Author : G. Mortimer
Publisher : Springer
Page : 225 pages
File Size : 21,42 MB
Release : 2002-04-19
Category : History
ISBN : 0230512216
The Thirty Years War - the first great pan-European war, and until the twentieth century the most terrible - ravaged Germany, but myth, propaganda and historical controversy have obscured its true nature. Another perspective is provided by the private diaries, memoirs and chronicles of soldiers and citizens who recorded their own experiences.
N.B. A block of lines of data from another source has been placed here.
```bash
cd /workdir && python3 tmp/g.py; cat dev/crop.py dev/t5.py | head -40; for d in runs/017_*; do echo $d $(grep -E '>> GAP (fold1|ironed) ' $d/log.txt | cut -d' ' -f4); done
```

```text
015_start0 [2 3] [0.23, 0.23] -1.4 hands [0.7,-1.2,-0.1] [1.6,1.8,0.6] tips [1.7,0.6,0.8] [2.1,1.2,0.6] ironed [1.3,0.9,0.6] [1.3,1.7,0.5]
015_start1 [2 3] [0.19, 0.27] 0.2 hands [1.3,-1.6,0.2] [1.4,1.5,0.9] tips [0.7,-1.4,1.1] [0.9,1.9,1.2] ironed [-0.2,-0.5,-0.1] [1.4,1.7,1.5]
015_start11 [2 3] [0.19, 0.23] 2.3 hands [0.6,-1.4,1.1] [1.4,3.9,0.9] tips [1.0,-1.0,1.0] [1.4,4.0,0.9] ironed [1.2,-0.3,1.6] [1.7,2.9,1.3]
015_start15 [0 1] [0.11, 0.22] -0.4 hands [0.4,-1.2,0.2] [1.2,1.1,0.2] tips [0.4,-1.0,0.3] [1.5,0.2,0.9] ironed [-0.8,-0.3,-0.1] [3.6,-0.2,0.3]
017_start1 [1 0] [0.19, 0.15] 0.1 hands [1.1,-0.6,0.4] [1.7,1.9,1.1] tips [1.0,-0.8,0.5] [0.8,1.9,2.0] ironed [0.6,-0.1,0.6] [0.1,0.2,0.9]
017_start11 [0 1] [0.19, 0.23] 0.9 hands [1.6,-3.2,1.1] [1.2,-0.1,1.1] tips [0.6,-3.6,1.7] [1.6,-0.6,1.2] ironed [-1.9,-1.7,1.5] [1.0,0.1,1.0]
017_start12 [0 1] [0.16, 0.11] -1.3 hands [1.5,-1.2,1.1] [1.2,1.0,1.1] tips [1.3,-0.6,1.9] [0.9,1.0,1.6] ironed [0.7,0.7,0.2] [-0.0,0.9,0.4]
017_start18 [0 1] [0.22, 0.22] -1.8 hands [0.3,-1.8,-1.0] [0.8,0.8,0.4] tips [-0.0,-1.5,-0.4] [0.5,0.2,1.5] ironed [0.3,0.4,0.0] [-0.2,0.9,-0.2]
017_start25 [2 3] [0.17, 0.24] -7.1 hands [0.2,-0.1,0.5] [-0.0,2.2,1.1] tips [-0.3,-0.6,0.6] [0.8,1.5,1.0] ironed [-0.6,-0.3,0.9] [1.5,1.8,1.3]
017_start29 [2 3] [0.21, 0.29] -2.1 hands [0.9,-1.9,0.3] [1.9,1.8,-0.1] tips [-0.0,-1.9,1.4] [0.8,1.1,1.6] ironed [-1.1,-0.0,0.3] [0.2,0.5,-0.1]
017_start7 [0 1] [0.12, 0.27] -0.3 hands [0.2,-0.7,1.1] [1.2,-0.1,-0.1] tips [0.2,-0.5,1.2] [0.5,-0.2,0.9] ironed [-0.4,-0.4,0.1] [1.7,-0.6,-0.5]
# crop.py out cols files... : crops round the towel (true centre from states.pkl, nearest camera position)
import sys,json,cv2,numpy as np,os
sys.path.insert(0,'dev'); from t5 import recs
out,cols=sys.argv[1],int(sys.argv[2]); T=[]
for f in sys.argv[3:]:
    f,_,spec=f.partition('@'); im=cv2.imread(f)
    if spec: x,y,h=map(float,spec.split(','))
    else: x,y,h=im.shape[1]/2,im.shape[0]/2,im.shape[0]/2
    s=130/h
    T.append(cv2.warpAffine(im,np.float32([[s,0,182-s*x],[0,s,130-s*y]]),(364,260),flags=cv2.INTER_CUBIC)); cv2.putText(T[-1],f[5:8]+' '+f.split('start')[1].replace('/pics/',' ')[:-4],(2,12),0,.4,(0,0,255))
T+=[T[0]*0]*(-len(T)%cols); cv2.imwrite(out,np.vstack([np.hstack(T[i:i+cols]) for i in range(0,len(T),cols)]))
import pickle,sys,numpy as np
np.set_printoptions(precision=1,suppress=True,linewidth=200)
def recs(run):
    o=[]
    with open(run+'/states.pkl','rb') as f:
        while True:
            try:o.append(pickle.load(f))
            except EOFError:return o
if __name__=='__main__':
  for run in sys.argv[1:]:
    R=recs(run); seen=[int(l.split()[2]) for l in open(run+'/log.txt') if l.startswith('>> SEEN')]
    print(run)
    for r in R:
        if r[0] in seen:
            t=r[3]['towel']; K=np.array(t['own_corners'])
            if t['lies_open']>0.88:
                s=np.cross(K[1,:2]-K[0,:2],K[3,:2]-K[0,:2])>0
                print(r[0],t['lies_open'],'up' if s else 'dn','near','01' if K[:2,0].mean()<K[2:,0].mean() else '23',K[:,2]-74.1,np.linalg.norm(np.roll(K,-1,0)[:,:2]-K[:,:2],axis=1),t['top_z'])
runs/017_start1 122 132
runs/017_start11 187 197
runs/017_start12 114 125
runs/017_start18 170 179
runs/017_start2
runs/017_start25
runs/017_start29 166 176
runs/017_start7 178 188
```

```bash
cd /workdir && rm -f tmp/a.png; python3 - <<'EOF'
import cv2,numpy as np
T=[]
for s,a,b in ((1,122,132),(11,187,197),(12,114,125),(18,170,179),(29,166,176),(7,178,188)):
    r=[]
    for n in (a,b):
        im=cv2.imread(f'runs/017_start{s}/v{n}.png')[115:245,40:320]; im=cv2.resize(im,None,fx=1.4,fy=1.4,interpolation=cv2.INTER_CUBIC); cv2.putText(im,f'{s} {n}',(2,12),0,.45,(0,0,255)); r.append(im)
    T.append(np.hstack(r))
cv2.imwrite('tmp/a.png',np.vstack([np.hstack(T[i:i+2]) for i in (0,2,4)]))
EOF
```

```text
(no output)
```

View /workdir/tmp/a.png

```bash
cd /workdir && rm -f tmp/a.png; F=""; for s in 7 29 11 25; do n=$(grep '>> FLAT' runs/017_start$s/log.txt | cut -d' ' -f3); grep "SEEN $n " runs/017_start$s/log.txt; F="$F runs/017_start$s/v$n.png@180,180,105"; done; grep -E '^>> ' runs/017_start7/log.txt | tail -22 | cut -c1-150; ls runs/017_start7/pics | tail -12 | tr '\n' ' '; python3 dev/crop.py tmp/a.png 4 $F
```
War at the individual level is discussed and described using these sources, which are extensively quoted in their own words.
Author : Blanka Szeghyová
Publisher :
Page : 255 pages
File Size : 38,26 MB
Release : 2005
Category : Magic
ISBN : 9788096936632
Author : Wolfgang Menzel
Publisher : BoD – Books on Demand
Page : 482 pages
File Size : 14,95 MB
Release : 2023-09-30
Category : Fiction
ISBN : 3368199714
Reprint of the original, first published in 1873.
Author : Carl Schmitt
Publisher : Telos Press Publishing
Page : 372 pages
File Size : 34,1 MB
Release : 2006
Category : Law
ISBN : 9780914386308
Describes the origin of the Eurocentric global order, which Schmitt dates from the discovery of the New World, discusses its specific character and its contribution to civilization, analyzes the reasons for its decline at the end of the 19th century, and concludes with prospects for a new world order. It is a reasoned, yet passionate argument in defense of the European achievement, not only in creating the first truly global order of international law, but also in limiting war to conflicts among sovereign states, which in effect civilized war.
Author : Colin Clair
Publisher : London ; New York : Academic Press
Page : 544 pages
File Size : 44,79 MB
Release : 1976
Category : Design
ISBN :
Author : Gerhild Scholz Williams
Publisher :
Page : 336 pages
File Size : 33,15 MB
Release : 1996
Category : Literary Criticism
ISBN :
Focusing on knowledge, science and literature in early modern Germany, this collection presents 12 essays on emerging epistemologies regarding: the transcendent nature of the Divine; the natural world; the body; sexuality; intellectual property; aesthetics; demons; and witches.